Sebastian von Wiltberg -- ja, den hatte sie wohl noch mehr geliebt.
Eigentlich nicht zu verwundern, weil er ihr wirklich das Leben rettete und dafür
beinahe selbst gestorben war -- wenn nicht die Braunschweiger die kleine Stadt
erobert hätten, was dadurch leichter ward, daß er durch das Loch in der Mauer
stieg. Und Heilwig hatte sich darein gefunden, ihn nicht zu heiraten. Vielleicht
war er auch wirklich tot, und wenn nicht, würde sie doch nie ihren Glauben
abgeschworen haben.

Den Herrn von Sehestedt überkam die Unruhe. Er mußte an den Herzog
Hans Adolf von Plön denken, an seinen einstigen Herrn. Der saß jetzt auch
manchmal ganz friedlich in seinem kleinen Nest, regierte und las Bücher, aber
hernach trieb es ihn wieder in die Ferne, und daher war er vielleicht so frisch
und immer vergnügt.

Und Herr Jostas beschloß, gleich nach der Ernte einmal gen Plön zu reiten
und Seiner fürstlichen Gnaden die Aufwartung zu machen.

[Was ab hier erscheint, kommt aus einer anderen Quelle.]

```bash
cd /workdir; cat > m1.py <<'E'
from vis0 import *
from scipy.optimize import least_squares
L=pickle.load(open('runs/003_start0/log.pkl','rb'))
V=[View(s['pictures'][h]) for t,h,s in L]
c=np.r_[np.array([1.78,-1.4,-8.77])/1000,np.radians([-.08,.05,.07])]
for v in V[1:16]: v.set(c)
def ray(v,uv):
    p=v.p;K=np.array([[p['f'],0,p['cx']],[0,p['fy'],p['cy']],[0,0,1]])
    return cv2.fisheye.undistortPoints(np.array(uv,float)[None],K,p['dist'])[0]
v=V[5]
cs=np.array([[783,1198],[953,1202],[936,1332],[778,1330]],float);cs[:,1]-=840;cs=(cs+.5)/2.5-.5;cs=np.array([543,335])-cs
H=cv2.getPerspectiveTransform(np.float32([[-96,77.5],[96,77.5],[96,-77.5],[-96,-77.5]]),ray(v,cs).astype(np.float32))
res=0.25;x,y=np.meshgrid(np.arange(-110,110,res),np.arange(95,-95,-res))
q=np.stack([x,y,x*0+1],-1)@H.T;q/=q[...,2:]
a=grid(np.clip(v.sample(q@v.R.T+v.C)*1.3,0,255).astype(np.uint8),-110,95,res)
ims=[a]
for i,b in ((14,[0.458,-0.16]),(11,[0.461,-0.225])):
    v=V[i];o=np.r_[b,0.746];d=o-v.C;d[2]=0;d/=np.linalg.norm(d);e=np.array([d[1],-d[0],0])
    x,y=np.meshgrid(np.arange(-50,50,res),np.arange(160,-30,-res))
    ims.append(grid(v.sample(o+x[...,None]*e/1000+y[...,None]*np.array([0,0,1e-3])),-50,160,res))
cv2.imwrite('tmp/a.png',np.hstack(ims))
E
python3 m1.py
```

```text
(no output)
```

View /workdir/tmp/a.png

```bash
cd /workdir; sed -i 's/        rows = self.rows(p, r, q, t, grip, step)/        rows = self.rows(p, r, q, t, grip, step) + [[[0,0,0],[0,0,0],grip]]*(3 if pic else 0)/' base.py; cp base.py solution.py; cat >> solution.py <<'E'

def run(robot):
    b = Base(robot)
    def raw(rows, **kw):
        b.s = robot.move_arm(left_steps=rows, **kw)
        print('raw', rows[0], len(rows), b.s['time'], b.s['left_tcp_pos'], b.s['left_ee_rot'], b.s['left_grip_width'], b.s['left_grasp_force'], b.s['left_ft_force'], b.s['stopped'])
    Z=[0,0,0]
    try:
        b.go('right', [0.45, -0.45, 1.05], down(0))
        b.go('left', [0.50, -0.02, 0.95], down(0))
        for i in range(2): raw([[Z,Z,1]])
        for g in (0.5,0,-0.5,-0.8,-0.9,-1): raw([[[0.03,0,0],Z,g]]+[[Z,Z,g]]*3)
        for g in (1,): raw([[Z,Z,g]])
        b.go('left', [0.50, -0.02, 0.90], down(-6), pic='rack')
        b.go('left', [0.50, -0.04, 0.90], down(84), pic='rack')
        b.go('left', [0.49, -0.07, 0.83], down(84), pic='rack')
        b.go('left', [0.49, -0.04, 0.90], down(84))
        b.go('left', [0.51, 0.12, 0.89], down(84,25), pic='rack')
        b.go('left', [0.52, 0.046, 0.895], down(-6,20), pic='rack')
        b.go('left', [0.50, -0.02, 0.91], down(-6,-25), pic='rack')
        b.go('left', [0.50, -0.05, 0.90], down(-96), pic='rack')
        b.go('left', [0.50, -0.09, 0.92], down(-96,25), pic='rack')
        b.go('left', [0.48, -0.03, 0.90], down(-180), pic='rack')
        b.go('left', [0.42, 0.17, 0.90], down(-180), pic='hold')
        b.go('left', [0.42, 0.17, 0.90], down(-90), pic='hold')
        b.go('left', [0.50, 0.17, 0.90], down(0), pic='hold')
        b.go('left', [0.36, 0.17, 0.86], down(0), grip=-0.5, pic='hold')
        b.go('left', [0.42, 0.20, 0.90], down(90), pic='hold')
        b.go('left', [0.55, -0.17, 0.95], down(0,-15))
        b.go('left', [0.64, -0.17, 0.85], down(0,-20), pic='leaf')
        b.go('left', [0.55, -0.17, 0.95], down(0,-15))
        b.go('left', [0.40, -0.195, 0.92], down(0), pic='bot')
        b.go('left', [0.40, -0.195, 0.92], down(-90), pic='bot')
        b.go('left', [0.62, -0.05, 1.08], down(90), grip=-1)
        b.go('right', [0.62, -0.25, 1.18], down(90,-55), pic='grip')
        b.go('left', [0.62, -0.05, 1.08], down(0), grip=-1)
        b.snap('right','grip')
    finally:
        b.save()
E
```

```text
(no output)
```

Zum Herbst war der Herzog Hans Adolf wirklich einmal daheim. In
Schonen war er gewesen, dann in Jütland, und von Holland hatte er eine
Einladung, den Generalstaaten zu helfen gegen allerhand Kriegsungemach. Erst
aber mußte er einmal im eigenen Ländchen regieren, nach dem Rechten sehen
und sich seiner Söhne annehmen, die ihm seine Gemahlin geschenkt hatte.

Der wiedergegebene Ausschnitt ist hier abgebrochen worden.